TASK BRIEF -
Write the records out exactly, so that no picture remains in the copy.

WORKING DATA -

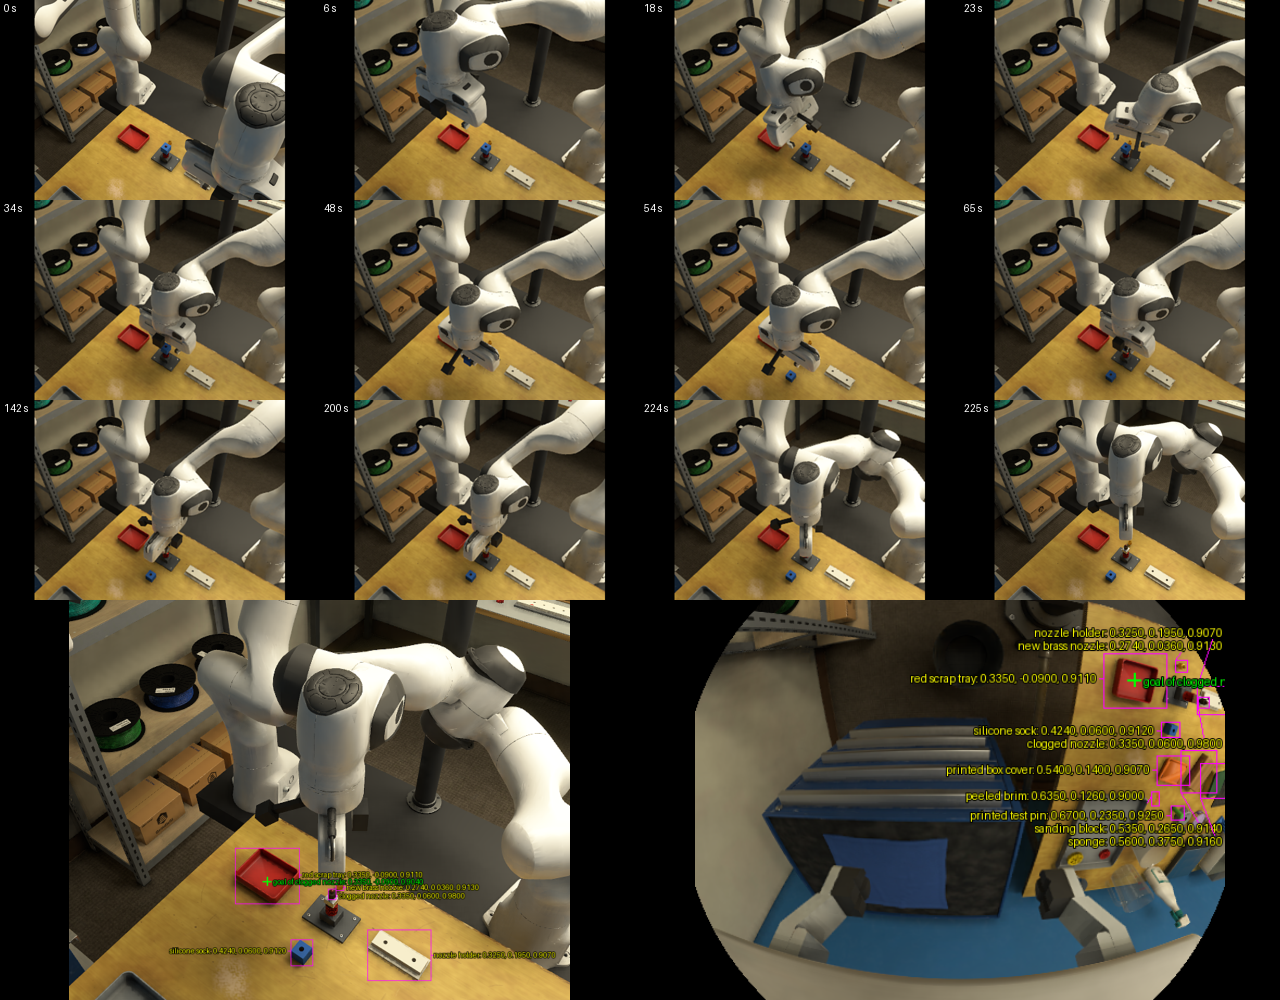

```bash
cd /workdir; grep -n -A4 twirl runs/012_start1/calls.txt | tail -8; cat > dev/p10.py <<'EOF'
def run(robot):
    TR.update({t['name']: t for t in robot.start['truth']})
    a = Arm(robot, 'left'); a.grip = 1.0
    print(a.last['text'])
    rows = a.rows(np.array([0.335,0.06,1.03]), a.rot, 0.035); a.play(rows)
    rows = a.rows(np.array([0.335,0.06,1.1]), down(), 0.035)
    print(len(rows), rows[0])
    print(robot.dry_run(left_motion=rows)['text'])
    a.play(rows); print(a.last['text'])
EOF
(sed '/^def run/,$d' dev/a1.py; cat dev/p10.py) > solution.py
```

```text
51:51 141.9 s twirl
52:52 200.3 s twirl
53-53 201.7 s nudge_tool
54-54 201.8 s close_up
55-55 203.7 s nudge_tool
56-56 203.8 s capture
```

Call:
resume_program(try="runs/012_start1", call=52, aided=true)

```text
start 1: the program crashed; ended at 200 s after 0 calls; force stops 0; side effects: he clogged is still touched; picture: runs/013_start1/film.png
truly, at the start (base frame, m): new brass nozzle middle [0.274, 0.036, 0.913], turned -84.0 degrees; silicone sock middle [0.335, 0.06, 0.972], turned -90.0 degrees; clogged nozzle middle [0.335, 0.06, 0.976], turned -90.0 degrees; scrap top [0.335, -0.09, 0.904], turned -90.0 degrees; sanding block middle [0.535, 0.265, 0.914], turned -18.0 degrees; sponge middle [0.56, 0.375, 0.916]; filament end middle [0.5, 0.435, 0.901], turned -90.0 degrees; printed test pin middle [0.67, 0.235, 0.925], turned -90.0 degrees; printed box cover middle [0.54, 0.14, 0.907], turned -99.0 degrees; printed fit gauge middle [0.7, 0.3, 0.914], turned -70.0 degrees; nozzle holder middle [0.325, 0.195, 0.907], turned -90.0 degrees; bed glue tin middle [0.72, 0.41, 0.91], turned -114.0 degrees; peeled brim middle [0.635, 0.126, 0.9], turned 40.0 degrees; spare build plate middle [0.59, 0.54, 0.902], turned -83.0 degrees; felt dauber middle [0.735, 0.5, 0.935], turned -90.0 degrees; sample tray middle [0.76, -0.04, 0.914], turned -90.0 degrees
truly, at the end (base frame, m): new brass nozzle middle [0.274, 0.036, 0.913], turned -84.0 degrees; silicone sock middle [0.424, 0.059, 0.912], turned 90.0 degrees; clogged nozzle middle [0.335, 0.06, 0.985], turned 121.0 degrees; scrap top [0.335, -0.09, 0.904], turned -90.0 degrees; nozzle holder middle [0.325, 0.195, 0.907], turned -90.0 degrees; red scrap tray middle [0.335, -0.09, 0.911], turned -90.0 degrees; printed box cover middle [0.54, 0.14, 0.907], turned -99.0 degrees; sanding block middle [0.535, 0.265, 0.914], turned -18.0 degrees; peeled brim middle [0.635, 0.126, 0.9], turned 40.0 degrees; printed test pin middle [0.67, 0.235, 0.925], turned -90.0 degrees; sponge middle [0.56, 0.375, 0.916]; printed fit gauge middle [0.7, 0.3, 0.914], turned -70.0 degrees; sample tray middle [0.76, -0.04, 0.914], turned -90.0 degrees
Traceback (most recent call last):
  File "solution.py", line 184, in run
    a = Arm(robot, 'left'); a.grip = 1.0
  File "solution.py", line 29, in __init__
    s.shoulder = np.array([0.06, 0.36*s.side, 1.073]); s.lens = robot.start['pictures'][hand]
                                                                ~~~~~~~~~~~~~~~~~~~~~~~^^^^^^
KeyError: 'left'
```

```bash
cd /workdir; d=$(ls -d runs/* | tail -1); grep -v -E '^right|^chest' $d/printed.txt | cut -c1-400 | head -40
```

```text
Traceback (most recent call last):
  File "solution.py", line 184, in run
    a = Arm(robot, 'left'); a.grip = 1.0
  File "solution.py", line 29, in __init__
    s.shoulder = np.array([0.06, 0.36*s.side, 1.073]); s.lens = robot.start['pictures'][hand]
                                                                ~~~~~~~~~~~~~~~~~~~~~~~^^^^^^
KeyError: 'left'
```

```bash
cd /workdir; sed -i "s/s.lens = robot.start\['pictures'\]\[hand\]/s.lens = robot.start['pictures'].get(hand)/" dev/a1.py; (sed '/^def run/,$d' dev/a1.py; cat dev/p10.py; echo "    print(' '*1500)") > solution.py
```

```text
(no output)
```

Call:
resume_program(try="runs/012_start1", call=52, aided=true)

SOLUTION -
```bash
cd /workdir; grep -n -A4 twirl runs/012_start1/calls.txt | tail -8; cat > dev/p10.py <<'EOF'
def run(robot):
    TR.update({t['name']: t for t in robot.start['truth']})
    a = Arm(robot, 'left'); a.grip = 1.0
    print(a.last['text'])
    rows = a.rows(np.array([0.335,0.06,1.03]), a.rot, 0.035); a.play(rows)
    rows = a.rows(np.array([0.335,0.06,1.1]), down(), 0.035)
    print(len(rows), rows[0])
    print(robot.dry_run(left_motion=rows)['text'])
    a.play(rows); print(a.last['text'])
EOF
(sed '/^def run/,$d' dev/a1.py; cat dev/p10.py) > solution.py
```

```text
51:51 141.9 s twirl
52:52 200.3 s twirl
53-53 201.7 s nudge_tool
54-54 201.8 s close_up
55-55 203.7 s nudge_tool
56-56 203.8 s capture
```

Call:
resume_program(try="runs/012_start1", call=52, aided=true)

```text
start 1: the program crashed; ended at 200 s after 0 calls; force stops 0; side effects: he clogged is still touched; picture: runs/013_start1/film.png
truly, at the start (base frame, m): new brass nozzle middle [0.274, 0.036, 0.913], turned -84.0 degrees; silicone sock middle [0.335, 0.06, 0.972], turned -90.0 degrees; clogged nozzle middle [0.335, 0.06, 0.976], turned -90.0 degrees; scrap top [0.335, -0.09, 0.904], turned -90.0 degrees; sanding block middle [0.535, 0.265, 0.914], turned -18.0 degrees; sponge middle [0.56, 0.375, 0.916]; filament end middle [0.5, 0.435, 0.901], turned -90.0 degrees; printed test pin middle [0.67, 0.235, 0.925], turned -90.0 degrees; printed box cover middle [0.54, 0.14, 0.907], turned -99.0 degrees; printed fit gauge middle [0.7, 0.3, 0.914], turned -70.0 degrees; nozzle holder middle [0.325, 0.195, 0.907], turned -90.0 degrees; bed glue tin middle [0.72, 0.41, 0.91], turned -114.0 degrees; peeled brim middle [0.635, 0.126, 0.9], turned 40.0 degrees; spare build plate middle [0.59, 0.54, 0.902], turned -83.0 degrees; felt dauber middle [0.735, 0.5, 0.935], turned -90.0 degrees; sample tray middle [0.76, -0.04, 0.914], turned -90.0 degrees
truly, at the end (base frame, m): new brass nozzle middle [0.274, 0.036, 0.913], turned -84.0 degrees; silicone sock middle [0.424, 0.059, 0.912], turned 90.0 degrees; clogged nozzle middle [0.335, 0.06, 0.985], turned 121.0 degrees; scrap top [0.335, -0.09, 0.904], turned -90.0 degrees; nozzle holder middle [0.325, 0.195, 0.907], turned -90.0 degrees; red scrap tray middle [0.335, -0.09, 0.911], turned -90.0 degrees; printed box cover middle [0.54, 0.14, 0.907], turned -99.0 degrees; sanding block middle [0.535, 0.265, 0.914], turned -18.0 degrees; peeled brim middle [0.635, 0.126, 0.9], turned 40.0 degrees; printed test pin middle [0.67, 0.235, 0.925], turned -90.0 degrees; sponge middle [0.56, 0.375, 0.916]; printed fit gauge middle [0.7, 0.3, 0.914], turned -70.0 degrees; sample tray middle [0.76, -0.04, 0.914], turned -90.0 degrees
Traceback (most recent call last):
  File "solution.py", line 184, in run
    a = Arm(robot, 'left'); a.grip = 1.0
  File "solution.py", line 29, in __init__
    s.shoulder = np.array([0.06, 0.36*s.side, 1.073]); s.lens = robot.start['pictures'][hand]
                                                                ~~~~~~~~~~~~~~~~~~~~~~~^^^^^^
KeyError: 'left'
```

```bash
cd /workdir; d=$(ls -d runs/* | tail -1); grep -v -E '^right|^chest' $d/printed.txt | cut -c1-400 | head -40
```

```text
Traceback (most recent call last):
  File "solution.py", line 184, in run
    a = Arm(robot, 'left'); a.grip = 1.0
  File "solution.py", line 29, in __init__
    s.shoulder = np.array([0.06, 0.36*s.side, 1.073]); s.lens = robot.start['pictures'][hand]
                                                                ~~~~~~~~~~~~~~~~~~~~~~~^^^^^^
KeyError: 'left'
```

```bash
cd /workdir; sed -i "s/s.lens = robot.start\['pictures'\]\[hand\]/s.lens = robot.start['pictures'].get(hand)/" dev/a1.py; (sed '/^def run/,$d' dev/a1.py; cat dev/p10.py; echo "    print(' '*1500)") > solution.py
```

```text
(no output)
```

Call:
resume_program(try="runs/012_start1", call=52, aided=true)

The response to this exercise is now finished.